À medida que os anos avançam, a estatura artística de Sergio Leone (1929-1989) se impõe com ainda mais nitidez. O cineasta dominou como poucos a arte de transformar a paisagem árida do Velho Oeste em um palco de beleza brutal, onde homens endurecidos travam dilemas morais incontornáveis, paixões se perdem entre barreiras geográficas e sociais, e a lei, frágil como um fiapo de poeira, cede facilmente à voracidade de quem deseja ampliar sua fortuna, custe o que custar.
Entre as realizações de Leone, nenhuma talvez tenha articulado com tamanha destreza a dilatação do tempo e a carga dramática quanto “Era uma Vez no Oeste”. O filme se desenrola com uma cadência paciente, permitindo que cada conflito se estabeleça sem pressa, emoldurado pelo roteiro elaborado com Dario Argento e Sergio Donati (1933-2024). No centro dessa jornada está um Oeste onde os destinos se entrelaçam ao sabor da ambição e da vingança, em um mosaico de intrigas que se revelam aos poucos, conduzindo o espectador a um turbilhão narrativo que só se completa na segunda metade.
O esmero visual de Leone encontra eco na música de Ennio Morricone (1928-2020), cuja trilha sonora pontua os momentos de tensão e os breves respiros de alívio com precisão cirúrgica. Entre disparos, pactos quebrados, emboscadas e vinganças há muito gestadas, a atmosfera se molda à expectativa do público, ora conduzindo-o à especulação, ora induzindo-o ao erro. A sucessão de traições, paixões proibidas e reviravoltas encontra seu ponto de convergência no limiar do primeiro para o segundo ato, quando a estrutura caótica e meticulosa do diretor revela sua engenhosidade máxima, esticando cada fio narrativo até o limite.

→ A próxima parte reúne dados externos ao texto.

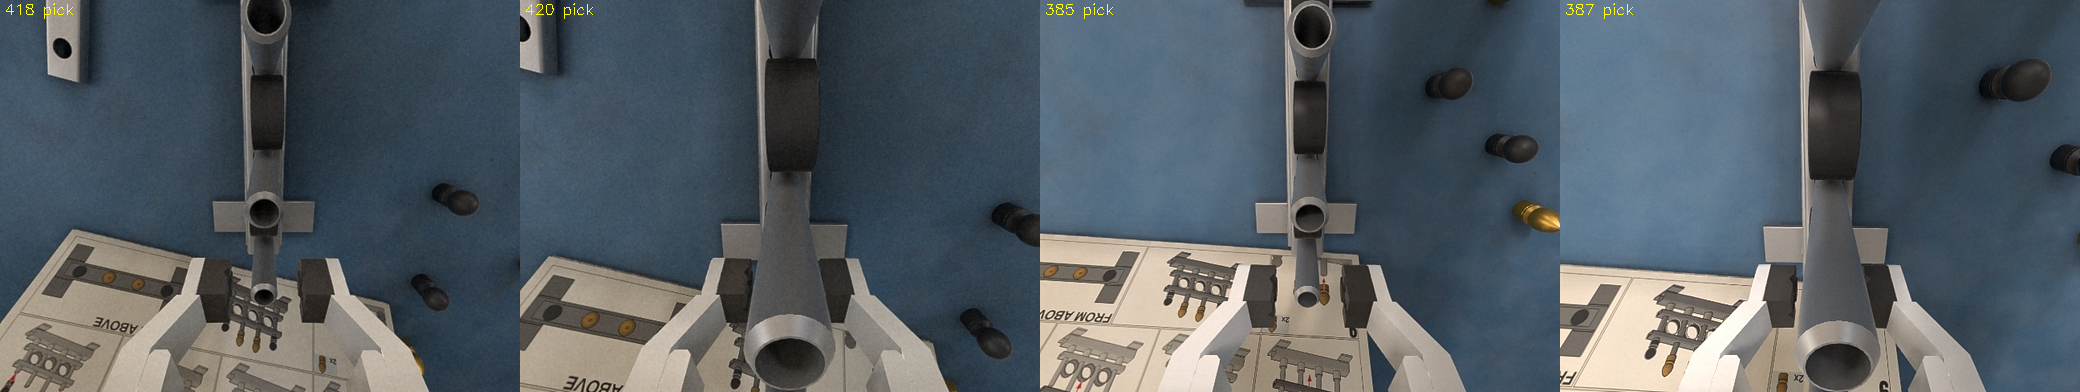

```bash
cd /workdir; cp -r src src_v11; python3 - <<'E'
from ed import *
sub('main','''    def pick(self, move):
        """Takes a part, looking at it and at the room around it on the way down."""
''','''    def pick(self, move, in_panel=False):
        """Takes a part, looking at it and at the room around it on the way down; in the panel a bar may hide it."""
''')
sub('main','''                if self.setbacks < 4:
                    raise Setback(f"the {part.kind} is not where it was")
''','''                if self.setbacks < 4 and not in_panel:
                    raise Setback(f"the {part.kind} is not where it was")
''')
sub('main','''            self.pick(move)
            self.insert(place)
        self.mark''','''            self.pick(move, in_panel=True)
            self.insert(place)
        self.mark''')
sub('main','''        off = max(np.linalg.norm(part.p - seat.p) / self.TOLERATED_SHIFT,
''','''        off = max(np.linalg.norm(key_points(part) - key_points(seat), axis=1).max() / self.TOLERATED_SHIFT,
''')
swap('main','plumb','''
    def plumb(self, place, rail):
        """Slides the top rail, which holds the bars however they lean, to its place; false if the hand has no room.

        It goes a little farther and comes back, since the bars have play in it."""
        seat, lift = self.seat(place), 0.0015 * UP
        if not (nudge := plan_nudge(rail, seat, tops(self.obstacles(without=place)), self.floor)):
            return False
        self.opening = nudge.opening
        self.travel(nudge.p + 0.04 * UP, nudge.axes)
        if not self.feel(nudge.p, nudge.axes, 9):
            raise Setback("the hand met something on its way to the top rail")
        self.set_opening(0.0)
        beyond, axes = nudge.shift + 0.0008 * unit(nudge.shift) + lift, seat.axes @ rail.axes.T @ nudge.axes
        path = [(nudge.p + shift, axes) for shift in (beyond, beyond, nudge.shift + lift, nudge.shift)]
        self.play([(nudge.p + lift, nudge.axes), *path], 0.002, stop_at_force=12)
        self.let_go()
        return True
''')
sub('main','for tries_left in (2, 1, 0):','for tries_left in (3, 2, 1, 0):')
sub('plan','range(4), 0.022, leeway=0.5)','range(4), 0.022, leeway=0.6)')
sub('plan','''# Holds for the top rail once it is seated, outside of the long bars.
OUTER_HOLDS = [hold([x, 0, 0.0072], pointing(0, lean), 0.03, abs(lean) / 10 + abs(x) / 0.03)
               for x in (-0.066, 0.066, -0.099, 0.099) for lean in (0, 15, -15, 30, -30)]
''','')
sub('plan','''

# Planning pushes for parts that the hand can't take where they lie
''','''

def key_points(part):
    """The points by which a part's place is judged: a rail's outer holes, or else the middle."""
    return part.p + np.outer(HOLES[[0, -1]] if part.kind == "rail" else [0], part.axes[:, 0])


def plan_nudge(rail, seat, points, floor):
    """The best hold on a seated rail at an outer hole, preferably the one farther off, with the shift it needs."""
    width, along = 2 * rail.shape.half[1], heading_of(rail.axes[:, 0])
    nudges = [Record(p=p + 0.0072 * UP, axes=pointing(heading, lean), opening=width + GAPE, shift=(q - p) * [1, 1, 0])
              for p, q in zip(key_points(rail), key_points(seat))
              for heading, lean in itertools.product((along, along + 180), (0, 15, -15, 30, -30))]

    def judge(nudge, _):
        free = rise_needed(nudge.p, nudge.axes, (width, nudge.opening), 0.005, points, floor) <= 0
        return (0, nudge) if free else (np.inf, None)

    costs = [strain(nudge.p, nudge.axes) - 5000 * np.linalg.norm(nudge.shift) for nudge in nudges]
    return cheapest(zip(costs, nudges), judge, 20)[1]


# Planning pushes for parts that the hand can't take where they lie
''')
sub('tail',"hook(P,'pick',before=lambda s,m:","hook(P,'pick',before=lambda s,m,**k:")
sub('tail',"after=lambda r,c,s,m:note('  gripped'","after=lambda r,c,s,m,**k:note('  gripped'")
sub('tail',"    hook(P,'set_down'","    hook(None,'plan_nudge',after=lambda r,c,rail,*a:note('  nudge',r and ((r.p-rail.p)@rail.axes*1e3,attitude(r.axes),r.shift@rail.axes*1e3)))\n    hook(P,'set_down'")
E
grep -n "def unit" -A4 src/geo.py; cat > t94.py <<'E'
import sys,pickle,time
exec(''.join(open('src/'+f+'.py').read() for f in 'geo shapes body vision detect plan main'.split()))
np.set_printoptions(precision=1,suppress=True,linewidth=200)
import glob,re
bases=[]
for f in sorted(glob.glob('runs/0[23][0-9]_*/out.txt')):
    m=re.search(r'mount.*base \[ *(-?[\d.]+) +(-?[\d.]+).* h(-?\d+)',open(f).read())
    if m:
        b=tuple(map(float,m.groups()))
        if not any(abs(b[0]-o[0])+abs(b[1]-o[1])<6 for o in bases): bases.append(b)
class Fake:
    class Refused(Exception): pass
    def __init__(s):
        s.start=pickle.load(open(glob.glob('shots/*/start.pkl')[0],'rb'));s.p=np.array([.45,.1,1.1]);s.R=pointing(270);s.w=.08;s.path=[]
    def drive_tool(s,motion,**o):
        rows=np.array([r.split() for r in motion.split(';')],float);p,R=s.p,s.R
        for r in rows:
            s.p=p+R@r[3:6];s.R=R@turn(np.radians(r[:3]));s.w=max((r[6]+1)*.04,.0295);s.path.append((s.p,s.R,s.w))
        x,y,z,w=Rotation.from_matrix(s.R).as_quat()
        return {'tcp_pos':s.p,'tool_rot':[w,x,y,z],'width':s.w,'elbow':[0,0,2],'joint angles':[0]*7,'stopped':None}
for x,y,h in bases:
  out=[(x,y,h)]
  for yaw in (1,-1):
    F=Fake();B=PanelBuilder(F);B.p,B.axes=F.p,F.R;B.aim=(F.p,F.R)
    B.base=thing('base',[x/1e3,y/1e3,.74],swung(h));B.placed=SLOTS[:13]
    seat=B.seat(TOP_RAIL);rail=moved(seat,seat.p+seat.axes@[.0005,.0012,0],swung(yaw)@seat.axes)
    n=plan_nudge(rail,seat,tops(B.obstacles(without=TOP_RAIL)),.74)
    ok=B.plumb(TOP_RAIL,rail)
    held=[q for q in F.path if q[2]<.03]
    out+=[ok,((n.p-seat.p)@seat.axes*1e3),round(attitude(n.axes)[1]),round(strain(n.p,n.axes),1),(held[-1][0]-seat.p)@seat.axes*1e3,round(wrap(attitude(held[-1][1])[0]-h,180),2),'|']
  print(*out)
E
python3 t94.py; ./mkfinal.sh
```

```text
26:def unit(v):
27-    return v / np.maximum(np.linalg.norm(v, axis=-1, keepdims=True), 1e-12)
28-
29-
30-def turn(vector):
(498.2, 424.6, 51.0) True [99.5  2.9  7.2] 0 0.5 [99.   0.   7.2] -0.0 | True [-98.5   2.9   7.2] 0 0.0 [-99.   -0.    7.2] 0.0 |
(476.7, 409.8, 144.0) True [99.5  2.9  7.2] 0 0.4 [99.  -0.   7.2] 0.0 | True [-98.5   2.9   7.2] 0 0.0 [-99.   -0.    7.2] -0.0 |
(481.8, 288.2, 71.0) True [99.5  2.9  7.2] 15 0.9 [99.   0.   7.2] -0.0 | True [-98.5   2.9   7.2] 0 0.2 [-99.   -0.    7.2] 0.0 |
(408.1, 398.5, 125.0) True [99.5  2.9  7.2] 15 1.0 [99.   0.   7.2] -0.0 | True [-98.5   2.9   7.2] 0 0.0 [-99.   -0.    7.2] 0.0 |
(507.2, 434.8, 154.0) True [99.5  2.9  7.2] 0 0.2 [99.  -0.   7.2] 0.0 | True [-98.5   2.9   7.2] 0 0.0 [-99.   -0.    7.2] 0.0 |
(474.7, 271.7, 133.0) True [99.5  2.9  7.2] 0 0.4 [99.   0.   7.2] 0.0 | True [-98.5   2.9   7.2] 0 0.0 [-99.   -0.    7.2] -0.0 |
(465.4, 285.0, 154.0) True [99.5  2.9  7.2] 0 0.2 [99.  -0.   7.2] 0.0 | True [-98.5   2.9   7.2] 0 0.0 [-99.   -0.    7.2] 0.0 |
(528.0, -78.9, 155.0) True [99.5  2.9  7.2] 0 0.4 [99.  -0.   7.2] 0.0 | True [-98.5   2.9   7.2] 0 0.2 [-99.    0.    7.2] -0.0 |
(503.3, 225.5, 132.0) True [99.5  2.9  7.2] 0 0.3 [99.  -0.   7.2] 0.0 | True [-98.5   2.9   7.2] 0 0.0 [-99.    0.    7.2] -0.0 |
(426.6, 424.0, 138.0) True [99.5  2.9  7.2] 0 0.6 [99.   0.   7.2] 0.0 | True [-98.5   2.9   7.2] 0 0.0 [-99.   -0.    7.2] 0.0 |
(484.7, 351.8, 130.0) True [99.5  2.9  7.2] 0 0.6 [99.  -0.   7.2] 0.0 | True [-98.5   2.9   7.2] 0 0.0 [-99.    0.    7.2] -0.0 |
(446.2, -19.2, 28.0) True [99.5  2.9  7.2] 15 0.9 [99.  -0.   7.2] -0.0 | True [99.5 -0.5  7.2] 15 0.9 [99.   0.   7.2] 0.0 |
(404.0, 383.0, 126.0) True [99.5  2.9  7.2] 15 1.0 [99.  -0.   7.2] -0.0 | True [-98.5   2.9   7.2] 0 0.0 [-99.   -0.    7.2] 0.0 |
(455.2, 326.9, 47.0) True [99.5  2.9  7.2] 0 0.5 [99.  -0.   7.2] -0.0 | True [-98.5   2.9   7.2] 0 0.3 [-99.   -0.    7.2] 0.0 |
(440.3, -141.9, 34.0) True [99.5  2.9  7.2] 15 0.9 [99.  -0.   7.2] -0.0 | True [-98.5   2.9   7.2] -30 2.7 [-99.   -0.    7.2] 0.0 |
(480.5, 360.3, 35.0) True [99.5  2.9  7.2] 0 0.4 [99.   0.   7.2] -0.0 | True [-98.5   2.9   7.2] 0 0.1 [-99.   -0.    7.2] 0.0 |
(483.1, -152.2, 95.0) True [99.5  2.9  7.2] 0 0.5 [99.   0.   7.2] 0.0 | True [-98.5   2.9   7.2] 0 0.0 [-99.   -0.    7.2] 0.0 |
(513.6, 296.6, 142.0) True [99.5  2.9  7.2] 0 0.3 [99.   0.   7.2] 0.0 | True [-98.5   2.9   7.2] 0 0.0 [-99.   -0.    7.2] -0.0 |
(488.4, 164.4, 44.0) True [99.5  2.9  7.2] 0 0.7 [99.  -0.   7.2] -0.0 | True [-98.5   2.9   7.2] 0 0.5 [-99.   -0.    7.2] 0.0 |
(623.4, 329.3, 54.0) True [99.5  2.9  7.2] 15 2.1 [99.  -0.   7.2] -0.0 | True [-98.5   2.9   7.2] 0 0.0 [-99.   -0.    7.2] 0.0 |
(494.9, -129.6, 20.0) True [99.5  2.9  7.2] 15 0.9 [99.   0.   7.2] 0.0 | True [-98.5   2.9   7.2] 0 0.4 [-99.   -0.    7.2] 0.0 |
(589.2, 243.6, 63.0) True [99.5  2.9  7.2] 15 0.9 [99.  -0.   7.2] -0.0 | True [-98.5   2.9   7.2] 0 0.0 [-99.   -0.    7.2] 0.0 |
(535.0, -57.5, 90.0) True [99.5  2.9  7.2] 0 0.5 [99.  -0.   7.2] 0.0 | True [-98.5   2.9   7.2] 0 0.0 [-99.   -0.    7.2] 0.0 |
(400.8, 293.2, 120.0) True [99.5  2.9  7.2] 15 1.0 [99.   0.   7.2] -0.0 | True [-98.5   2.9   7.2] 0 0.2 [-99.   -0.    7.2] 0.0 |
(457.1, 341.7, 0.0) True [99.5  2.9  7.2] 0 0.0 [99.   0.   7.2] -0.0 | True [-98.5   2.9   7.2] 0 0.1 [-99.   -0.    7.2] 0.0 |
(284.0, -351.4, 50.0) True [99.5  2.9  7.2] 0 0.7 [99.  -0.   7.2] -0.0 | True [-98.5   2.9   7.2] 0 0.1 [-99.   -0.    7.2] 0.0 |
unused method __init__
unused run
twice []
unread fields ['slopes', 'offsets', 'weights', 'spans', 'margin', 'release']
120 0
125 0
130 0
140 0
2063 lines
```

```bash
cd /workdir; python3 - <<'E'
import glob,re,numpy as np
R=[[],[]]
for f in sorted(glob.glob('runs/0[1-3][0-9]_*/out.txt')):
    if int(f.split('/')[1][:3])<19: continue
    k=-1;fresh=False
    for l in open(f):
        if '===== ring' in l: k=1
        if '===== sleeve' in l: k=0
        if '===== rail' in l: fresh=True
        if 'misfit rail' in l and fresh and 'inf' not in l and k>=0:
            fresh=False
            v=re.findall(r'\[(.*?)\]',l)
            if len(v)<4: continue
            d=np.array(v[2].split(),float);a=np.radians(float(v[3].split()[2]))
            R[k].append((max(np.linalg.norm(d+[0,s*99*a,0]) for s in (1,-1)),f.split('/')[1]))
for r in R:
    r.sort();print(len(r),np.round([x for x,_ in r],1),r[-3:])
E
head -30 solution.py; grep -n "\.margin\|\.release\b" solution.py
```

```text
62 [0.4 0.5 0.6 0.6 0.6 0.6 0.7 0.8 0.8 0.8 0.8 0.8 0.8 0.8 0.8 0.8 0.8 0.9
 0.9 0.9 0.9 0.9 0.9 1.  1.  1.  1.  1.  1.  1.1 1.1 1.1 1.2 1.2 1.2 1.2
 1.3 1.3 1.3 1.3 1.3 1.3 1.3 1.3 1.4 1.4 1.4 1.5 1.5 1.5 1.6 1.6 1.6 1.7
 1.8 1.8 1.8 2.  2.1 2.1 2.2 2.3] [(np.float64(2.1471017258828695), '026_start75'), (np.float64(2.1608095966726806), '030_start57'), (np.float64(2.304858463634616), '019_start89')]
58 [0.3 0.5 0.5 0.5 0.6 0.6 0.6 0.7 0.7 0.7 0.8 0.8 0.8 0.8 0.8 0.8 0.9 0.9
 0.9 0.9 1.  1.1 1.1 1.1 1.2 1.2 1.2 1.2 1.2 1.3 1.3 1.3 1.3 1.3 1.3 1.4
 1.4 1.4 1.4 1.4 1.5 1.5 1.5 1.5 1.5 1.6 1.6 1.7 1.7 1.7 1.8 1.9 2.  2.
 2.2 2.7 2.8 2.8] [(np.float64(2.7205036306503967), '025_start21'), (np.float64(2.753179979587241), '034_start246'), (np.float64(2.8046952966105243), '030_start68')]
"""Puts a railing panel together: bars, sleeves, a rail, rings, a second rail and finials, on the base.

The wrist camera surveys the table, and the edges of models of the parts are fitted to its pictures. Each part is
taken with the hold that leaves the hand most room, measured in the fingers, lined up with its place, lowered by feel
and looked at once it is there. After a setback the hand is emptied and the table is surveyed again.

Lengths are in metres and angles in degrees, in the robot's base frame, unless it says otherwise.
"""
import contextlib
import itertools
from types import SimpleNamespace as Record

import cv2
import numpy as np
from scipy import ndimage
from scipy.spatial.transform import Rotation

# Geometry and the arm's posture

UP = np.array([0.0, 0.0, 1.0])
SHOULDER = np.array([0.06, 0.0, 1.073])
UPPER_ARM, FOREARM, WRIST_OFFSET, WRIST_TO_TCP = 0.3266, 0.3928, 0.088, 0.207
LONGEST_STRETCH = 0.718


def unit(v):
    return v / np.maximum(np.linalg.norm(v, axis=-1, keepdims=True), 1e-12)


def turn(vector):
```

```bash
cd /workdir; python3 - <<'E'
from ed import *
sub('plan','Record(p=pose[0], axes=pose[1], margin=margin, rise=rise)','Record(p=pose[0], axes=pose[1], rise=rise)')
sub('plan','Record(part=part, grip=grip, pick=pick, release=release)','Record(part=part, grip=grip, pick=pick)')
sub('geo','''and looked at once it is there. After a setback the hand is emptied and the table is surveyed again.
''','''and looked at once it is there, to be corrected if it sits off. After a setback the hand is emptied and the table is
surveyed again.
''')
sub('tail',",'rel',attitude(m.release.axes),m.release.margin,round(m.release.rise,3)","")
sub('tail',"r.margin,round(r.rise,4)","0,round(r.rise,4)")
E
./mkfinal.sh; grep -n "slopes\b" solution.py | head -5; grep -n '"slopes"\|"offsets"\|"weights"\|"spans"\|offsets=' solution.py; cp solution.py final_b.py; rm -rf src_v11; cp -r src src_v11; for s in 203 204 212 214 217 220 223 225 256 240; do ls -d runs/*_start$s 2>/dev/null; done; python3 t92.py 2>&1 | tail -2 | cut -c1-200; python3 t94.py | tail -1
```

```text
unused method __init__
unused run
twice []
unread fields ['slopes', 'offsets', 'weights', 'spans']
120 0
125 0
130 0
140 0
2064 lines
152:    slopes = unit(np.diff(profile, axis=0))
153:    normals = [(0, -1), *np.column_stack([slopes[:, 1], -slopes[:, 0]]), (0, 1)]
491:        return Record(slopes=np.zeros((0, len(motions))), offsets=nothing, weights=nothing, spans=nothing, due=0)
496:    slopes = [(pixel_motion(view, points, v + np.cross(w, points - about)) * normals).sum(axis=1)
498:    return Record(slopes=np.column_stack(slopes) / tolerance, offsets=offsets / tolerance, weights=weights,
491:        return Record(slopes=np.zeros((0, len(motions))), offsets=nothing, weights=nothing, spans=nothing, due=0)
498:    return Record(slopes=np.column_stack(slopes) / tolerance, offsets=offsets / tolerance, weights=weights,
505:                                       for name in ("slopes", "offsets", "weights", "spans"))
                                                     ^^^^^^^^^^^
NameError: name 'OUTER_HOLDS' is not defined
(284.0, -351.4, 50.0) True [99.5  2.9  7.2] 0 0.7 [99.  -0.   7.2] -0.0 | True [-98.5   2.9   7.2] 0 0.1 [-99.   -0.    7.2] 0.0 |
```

Na linha de frente, Jill McBain, interpretada por Claudia Cardinale, se torna o epicentro de um jogo de poder que envolve fazendeiros vorazes e aventureiros determinados a juntar prazer e lucro. Vinda de um passado nebuloso, a personagem se casa com Brett McBain (Frank Wolff, 1928-1971) e parece encontrar algum sentido naquele território isolado de Utah. No entanto, a morte do marido a coloca no centro de uma disputa feroz, onde interesses financeiros e desejos pessoais se entrelaçam em uma dinâmica que desafia o destino da cidade e de seus habitantes.
Ainda que o filme não tenha sido concebido com foco em sua protagonista — um episódio nos bastidores revela que Cardinale ameaçou sair da produção caso Leone insistisse em uma tomada invasiva —, sua presença acaba por definir o ritmo e a intensidade das atuações ao seu redor. A força da personagem reverbera no embate entre Charles Bronson (1921-2003), como o enigmático Homem da Gaita, e Henry Fonda (1905-1982), na pele do impiedoso Frank, especialmente no duelo climático que encerra o longa. Dessa forma, sem planejar, Leone fez de “Era uma Vez no Oeste” um marco que, mesmo nas amarras do western spaghetti, apontava para um horizonte renovador.